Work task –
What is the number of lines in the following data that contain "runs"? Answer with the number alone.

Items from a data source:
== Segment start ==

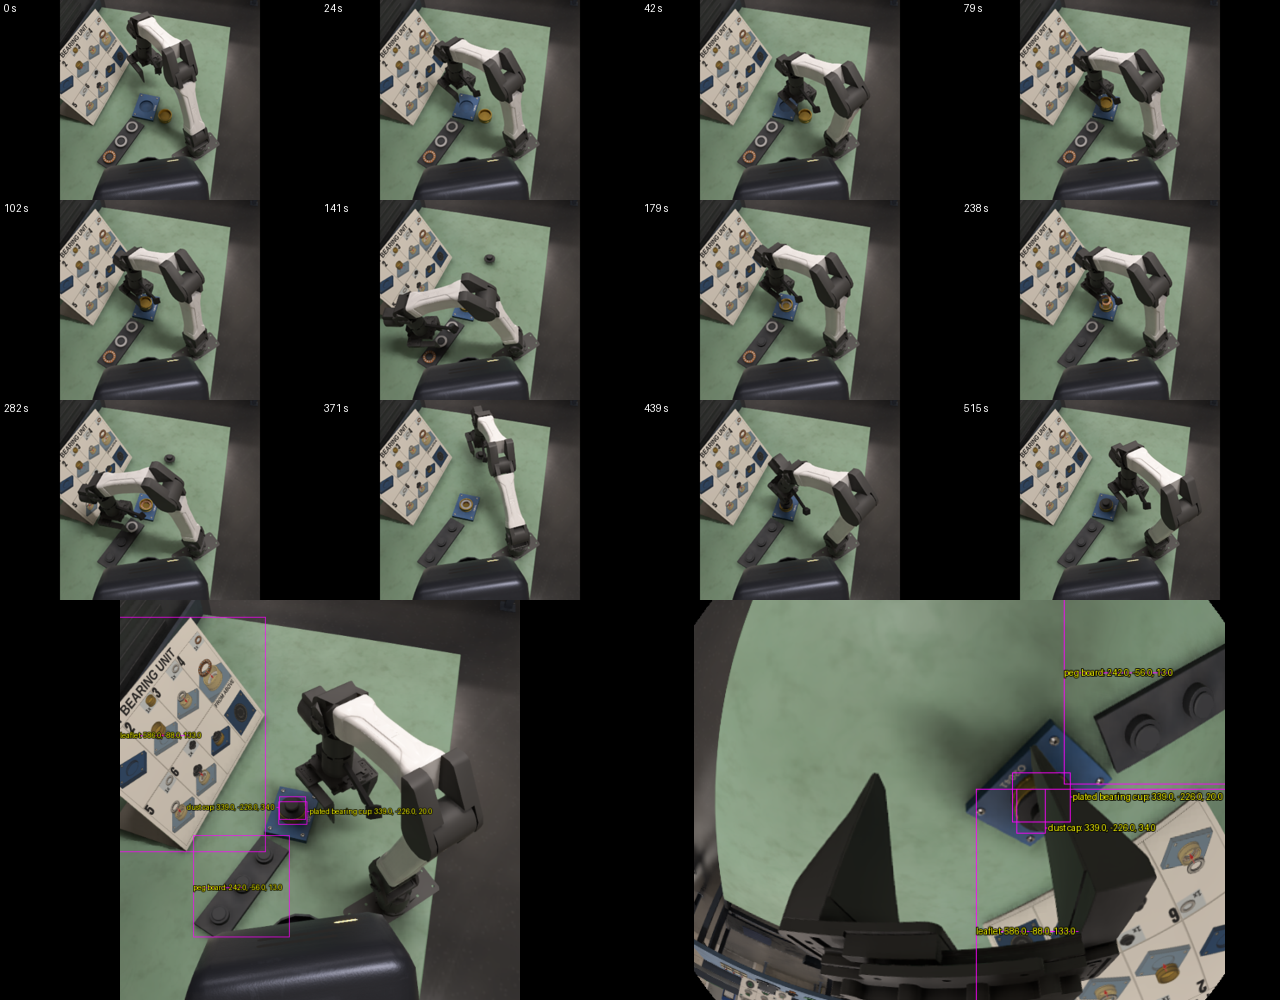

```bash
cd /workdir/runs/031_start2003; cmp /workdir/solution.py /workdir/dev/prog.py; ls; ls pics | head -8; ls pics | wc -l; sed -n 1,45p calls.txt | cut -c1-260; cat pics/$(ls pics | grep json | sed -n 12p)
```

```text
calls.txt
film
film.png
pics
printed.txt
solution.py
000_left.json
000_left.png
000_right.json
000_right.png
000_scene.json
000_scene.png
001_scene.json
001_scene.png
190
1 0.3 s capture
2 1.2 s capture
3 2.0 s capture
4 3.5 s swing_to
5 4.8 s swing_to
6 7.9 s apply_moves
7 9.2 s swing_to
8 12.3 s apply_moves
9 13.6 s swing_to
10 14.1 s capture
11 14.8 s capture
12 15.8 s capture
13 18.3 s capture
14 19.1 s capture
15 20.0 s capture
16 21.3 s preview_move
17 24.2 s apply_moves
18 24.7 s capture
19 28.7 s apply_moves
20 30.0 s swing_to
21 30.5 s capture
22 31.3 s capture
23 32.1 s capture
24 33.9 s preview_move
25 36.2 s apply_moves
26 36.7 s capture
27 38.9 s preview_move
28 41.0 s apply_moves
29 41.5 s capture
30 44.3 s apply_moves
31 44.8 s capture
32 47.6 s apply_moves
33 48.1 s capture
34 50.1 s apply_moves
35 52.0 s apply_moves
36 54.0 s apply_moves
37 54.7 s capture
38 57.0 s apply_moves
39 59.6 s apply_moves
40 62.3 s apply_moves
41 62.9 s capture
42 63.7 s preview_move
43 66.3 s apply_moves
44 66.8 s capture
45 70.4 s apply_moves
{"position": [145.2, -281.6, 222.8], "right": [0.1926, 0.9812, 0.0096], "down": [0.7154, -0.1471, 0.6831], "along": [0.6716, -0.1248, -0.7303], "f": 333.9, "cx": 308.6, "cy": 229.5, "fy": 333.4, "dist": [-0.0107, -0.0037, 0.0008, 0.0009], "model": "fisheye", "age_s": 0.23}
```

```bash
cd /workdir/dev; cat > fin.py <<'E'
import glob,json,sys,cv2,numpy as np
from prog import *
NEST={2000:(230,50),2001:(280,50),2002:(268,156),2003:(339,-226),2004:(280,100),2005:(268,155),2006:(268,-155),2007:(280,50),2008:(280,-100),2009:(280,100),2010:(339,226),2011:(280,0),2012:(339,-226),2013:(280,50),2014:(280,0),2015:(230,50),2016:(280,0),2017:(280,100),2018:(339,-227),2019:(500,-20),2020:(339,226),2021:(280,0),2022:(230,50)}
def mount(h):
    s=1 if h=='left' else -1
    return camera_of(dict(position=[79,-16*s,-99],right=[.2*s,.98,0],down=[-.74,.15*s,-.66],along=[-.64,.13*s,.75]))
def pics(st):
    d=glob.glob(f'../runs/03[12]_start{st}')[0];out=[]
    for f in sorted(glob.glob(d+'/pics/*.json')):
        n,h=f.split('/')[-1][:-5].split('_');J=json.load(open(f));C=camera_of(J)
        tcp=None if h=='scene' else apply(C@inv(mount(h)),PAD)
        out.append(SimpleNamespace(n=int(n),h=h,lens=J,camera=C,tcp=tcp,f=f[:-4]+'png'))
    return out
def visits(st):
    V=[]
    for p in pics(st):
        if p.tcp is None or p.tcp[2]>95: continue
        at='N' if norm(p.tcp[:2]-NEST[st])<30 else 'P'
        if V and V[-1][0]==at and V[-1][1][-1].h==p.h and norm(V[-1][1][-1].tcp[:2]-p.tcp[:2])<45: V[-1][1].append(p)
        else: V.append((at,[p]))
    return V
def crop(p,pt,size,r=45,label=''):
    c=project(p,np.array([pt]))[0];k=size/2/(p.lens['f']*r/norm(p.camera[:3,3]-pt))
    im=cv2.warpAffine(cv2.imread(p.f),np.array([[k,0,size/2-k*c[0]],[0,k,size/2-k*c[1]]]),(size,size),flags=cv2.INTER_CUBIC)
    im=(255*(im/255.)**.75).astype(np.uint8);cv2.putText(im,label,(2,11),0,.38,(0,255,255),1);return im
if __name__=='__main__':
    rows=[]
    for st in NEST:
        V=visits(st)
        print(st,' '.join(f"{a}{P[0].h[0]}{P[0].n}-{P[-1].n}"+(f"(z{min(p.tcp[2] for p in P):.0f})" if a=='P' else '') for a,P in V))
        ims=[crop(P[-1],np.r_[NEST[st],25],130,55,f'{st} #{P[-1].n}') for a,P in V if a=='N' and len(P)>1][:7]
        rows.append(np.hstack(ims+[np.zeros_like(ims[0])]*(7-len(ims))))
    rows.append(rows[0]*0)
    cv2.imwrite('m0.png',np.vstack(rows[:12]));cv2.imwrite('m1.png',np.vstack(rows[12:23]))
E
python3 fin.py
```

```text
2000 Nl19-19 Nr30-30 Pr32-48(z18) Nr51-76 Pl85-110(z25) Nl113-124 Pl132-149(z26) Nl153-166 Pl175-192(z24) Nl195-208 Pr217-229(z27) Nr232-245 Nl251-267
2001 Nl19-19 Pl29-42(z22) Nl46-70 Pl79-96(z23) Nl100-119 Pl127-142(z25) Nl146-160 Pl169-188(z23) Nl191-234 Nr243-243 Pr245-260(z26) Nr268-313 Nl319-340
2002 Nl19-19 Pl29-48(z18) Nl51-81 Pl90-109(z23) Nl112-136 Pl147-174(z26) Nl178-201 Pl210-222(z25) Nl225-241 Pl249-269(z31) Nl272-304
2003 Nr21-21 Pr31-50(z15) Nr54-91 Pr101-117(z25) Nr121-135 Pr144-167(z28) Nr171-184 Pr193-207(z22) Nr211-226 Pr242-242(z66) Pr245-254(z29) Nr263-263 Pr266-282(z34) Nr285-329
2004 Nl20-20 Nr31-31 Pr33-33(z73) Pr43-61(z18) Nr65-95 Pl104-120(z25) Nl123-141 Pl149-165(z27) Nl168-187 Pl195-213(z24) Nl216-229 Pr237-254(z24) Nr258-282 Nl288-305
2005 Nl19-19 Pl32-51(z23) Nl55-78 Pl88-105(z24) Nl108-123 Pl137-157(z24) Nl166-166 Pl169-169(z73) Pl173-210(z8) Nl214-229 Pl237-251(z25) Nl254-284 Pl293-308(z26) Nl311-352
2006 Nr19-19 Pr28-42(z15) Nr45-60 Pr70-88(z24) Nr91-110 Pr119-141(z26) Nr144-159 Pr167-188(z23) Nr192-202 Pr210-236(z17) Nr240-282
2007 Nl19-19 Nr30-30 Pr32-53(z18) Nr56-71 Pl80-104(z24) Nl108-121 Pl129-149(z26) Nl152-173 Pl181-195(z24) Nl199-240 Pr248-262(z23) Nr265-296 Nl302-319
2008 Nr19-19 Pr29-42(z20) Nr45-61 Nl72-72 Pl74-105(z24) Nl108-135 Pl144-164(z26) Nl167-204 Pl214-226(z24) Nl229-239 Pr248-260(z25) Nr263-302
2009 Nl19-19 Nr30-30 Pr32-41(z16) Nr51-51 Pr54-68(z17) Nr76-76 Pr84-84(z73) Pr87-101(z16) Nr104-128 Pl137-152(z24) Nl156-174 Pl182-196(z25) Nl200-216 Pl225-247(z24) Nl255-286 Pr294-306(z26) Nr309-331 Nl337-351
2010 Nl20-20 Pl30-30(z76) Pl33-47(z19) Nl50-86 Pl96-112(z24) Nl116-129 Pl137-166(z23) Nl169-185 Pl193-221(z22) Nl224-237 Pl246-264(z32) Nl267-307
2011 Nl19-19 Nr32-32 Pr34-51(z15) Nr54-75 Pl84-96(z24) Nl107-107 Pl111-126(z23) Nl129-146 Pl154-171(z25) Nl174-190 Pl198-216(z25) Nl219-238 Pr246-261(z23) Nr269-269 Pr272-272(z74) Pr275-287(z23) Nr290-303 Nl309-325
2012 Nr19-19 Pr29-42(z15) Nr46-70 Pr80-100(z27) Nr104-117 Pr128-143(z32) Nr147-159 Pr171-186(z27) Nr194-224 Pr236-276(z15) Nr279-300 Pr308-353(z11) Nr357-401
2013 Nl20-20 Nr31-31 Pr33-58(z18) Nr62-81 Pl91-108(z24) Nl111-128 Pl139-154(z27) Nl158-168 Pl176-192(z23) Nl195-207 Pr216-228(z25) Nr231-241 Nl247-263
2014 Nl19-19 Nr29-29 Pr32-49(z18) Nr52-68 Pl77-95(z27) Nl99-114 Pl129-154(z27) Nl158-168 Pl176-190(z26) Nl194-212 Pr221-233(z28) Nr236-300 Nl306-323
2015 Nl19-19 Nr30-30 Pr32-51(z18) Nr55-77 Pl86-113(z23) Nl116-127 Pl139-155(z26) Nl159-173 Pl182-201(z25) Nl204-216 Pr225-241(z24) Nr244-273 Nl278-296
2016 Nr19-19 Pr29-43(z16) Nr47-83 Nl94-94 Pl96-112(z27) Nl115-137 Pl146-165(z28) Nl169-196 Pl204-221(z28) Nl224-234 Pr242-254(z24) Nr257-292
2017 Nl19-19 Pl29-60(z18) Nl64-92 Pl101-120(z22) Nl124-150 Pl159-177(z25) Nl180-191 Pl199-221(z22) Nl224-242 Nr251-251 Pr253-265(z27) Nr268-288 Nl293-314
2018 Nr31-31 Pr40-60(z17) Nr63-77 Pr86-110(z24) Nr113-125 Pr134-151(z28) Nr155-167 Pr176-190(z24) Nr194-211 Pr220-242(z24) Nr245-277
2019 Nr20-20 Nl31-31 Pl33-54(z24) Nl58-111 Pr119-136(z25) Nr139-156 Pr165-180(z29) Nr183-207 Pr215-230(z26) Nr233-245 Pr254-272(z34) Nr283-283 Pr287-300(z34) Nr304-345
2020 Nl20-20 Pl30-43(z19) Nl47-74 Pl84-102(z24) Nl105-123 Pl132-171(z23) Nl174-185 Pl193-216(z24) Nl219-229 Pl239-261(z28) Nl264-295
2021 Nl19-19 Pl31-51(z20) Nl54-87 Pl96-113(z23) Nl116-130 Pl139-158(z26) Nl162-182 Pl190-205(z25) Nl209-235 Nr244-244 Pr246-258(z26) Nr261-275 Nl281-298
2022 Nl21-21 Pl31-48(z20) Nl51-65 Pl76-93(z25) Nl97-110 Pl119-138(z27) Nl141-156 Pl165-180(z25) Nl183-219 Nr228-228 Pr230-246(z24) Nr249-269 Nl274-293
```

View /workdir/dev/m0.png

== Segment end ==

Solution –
2